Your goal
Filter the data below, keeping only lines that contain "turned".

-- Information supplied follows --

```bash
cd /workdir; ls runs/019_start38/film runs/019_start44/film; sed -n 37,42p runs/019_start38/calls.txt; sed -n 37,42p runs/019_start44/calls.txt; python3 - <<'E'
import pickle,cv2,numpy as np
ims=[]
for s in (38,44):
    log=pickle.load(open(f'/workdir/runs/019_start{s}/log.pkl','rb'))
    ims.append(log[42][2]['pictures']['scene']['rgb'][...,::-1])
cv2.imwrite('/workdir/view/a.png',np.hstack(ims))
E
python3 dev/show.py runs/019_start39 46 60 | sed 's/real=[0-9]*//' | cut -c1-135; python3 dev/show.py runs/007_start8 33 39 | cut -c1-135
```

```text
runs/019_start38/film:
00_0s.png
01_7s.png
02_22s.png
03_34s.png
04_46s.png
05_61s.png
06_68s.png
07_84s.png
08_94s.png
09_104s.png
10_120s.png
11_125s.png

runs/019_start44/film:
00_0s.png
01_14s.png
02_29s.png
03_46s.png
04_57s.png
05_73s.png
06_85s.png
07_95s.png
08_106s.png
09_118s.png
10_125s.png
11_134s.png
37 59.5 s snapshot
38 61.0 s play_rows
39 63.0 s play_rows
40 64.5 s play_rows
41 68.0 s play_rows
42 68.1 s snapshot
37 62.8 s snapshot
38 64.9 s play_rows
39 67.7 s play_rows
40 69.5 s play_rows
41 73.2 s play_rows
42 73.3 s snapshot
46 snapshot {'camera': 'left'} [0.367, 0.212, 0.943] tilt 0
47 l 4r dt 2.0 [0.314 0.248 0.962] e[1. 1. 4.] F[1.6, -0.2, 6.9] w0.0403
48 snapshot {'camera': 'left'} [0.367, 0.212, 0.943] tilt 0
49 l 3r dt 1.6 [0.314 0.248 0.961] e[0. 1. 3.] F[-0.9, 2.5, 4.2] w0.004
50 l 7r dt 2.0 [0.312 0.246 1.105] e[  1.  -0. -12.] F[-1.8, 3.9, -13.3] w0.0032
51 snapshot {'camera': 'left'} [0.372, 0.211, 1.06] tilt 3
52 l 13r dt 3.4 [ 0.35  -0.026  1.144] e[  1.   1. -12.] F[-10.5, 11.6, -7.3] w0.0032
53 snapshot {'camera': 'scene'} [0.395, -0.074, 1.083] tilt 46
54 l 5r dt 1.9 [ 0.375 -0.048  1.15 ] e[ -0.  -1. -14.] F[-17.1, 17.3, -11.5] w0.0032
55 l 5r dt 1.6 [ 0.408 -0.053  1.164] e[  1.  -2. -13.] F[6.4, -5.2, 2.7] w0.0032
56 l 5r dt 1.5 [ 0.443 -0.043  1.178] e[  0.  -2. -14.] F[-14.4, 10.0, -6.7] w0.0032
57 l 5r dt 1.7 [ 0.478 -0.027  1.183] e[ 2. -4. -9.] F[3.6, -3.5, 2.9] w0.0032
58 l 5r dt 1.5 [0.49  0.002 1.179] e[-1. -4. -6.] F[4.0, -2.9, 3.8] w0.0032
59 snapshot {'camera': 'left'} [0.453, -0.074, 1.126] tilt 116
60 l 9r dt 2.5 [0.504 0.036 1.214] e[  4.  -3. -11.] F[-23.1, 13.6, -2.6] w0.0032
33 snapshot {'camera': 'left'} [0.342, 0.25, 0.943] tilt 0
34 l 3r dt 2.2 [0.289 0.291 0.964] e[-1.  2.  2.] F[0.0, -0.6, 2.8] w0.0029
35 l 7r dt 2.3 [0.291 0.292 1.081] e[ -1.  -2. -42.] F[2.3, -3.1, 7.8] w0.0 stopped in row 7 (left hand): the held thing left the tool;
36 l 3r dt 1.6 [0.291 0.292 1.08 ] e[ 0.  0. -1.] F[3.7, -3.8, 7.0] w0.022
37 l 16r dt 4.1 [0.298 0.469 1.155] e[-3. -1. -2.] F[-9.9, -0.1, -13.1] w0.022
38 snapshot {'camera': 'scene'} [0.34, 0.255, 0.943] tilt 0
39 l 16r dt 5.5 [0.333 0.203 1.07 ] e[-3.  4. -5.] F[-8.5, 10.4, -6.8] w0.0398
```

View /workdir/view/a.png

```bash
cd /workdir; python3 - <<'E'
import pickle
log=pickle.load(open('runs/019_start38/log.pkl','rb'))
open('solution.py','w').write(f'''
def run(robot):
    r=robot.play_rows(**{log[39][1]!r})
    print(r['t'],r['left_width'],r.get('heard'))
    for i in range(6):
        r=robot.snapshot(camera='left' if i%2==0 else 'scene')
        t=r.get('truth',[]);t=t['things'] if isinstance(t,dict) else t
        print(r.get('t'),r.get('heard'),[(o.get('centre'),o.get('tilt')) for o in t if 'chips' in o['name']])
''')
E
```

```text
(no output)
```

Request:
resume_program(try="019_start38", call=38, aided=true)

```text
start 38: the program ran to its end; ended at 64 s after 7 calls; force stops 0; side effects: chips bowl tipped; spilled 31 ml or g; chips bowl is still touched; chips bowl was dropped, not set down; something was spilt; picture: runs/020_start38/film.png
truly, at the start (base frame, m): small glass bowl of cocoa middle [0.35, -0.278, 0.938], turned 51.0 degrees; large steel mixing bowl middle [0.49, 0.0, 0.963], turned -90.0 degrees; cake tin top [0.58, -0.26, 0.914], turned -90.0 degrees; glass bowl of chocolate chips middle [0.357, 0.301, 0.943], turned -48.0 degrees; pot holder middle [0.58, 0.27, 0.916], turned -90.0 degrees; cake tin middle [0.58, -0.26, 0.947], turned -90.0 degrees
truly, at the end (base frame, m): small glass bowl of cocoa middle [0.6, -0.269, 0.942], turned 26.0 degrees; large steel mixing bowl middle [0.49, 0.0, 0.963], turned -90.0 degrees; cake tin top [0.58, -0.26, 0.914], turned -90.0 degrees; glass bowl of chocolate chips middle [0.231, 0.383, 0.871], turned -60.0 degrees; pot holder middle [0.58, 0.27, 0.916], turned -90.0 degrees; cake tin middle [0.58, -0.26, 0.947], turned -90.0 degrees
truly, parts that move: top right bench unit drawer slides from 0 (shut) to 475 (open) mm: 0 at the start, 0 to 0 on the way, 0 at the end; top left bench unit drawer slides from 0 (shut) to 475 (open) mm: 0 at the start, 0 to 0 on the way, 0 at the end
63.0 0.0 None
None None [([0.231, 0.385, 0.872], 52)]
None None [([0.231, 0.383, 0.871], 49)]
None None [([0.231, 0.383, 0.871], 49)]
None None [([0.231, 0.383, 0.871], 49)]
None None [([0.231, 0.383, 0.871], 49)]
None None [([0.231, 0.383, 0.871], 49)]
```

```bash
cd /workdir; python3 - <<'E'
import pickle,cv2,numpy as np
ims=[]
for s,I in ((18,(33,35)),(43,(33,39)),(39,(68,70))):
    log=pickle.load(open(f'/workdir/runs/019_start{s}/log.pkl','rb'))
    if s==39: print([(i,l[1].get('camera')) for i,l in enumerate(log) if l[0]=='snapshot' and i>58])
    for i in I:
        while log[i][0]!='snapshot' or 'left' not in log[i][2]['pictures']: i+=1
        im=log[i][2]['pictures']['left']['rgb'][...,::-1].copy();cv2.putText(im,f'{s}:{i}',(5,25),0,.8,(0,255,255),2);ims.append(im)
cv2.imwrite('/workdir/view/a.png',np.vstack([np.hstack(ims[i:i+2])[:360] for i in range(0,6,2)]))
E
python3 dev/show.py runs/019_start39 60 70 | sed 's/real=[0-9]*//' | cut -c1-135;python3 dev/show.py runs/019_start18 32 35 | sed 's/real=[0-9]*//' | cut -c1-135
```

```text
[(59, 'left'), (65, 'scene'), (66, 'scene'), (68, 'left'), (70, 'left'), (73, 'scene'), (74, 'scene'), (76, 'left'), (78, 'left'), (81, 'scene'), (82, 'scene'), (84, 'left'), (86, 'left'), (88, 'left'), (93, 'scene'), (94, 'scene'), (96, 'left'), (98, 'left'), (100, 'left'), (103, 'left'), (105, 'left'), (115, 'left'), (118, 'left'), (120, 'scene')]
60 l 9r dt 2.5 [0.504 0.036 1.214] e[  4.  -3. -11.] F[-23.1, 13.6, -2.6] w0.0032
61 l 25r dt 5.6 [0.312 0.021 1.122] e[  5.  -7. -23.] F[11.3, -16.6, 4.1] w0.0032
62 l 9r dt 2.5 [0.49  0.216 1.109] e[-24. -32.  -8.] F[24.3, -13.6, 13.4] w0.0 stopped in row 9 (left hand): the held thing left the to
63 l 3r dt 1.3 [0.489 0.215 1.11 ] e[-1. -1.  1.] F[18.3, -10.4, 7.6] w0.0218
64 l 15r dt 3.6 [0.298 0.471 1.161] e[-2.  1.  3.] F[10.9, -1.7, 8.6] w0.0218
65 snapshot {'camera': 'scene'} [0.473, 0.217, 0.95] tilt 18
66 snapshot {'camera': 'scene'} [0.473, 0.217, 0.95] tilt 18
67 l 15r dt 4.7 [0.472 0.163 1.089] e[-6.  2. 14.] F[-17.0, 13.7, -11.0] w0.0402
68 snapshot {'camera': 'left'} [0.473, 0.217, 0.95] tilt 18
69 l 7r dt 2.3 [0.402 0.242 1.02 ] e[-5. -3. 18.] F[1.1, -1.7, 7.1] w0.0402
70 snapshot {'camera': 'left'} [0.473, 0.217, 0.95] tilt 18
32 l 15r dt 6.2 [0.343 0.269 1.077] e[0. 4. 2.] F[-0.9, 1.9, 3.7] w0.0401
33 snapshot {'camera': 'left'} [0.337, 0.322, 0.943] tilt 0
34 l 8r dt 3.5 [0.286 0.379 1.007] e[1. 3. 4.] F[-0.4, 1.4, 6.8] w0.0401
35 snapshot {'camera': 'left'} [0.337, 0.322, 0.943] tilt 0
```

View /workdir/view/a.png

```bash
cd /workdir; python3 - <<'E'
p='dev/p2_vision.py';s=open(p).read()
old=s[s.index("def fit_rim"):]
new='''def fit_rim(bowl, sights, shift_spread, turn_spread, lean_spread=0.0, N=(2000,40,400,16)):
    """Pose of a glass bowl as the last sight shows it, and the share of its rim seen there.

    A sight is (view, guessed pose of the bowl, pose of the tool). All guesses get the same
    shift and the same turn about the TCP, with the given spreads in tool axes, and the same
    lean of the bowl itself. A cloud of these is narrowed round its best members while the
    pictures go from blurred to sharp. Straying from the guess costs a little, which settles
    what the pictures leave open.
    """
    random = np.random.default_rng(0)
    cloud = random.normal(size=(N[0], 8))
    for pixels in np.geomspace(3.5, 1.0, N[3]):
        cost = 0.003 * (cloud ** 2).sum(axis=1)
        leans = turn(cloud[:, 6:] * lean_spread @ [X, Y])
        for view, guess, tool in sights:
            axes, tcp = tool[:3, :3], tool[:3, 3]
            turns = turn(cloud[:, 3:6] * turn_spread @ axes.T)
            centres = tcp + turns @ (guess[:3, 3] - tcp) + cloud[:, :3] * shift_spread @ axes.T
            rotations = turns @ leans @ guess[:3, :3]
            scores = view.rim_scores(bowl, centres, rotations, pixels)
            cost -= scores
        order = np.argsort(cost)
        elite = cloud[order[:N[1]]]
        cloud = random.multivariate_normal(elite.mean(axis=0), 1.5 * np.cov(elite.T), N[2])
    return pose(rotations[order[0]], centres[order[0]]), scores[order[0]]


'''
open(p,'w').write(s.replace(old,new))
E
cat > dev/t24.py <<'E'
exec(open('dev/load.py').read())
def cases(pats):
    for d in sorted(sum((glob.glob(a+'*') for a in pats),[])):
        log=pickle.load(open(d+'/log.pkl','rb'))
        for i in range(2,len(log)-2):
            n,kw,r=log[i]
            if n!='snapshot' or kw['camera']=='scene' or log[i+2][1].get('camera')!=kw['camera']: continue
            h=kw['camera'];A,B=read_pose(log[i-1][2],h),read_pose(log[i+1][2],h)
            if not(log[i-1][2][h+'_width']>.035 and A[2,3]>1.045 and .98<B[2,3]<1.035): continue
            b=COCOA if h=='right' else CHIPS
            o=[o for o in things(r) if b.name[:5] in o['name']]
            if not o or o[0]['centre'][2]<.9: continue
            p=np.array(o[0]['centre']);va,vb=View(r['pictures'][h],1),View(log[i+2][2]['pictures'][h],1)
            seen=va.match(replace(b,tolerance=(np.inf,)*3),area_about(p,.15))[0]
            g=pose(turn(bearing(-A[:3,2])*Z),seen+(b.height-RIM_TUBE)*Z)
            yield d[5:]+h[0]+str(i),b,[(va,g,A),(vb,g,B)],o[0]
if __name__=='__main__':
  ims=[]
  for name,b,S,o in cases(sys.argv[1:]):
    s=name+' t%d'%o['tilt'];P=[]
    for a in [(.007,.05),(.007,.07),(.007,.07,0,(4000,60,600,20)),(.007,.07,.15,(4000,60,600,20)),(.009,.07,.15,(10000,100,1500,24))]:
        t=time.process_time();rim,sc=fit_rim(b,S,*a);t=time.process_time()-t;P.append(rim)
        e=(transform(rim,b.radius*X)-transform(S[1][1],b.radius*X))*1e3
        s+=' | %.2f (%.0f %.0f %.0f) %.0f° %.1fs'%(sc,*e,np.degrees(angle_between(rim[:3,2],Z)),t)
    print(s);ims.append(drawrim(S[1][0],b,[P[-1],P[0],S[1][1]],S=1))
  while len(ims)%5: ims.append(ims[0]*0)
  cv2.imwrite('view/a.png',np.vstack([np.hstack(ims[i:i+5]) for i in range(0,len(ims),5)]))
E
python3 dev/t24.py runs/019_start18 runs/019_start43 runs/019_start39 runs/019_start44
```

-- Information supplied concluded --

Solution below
truly, at the start (base frame, m): small glass bowl of cocoa middle [0.35, -0.278, 0.938], turned 51.0 degrees; large steel mixing bowl middle [0.49, 0.0, 0.963], turned -90.0 degrees; cake tin top [0.58, -0.26, 0.914], turned -90.0 degrees; glass bowl of chocolate chips middle [0.357, 0.301, 0.943], turned -48.0 degrees; pot holder middle [0.58, 0.27, 0.916], turned -90.0 degrees; cake tin middle [0.58, -0.26, 0.947], turned -90.0 degrees
truly, at the end (base frame, m): small glass bowl of cocoa middle [0.6, -0.269, 0.942], turned 26.0 degrees; large steel mixing bowl middle [0.49, 0.0, 0.963], turned -90.0 degrees; cake tin top [0.58, -0.26, 0.914], turned -90.0 degrees; glass bowl of chocolate chips middle [0.231, 0.383, 0.871], turned -60.0 degrees; pot holder middle [0.58, 0.27, 0.916], turned -90.0 degrees; cake tin middle [0.58, -0.26, 0.947], turned -90.0 degrees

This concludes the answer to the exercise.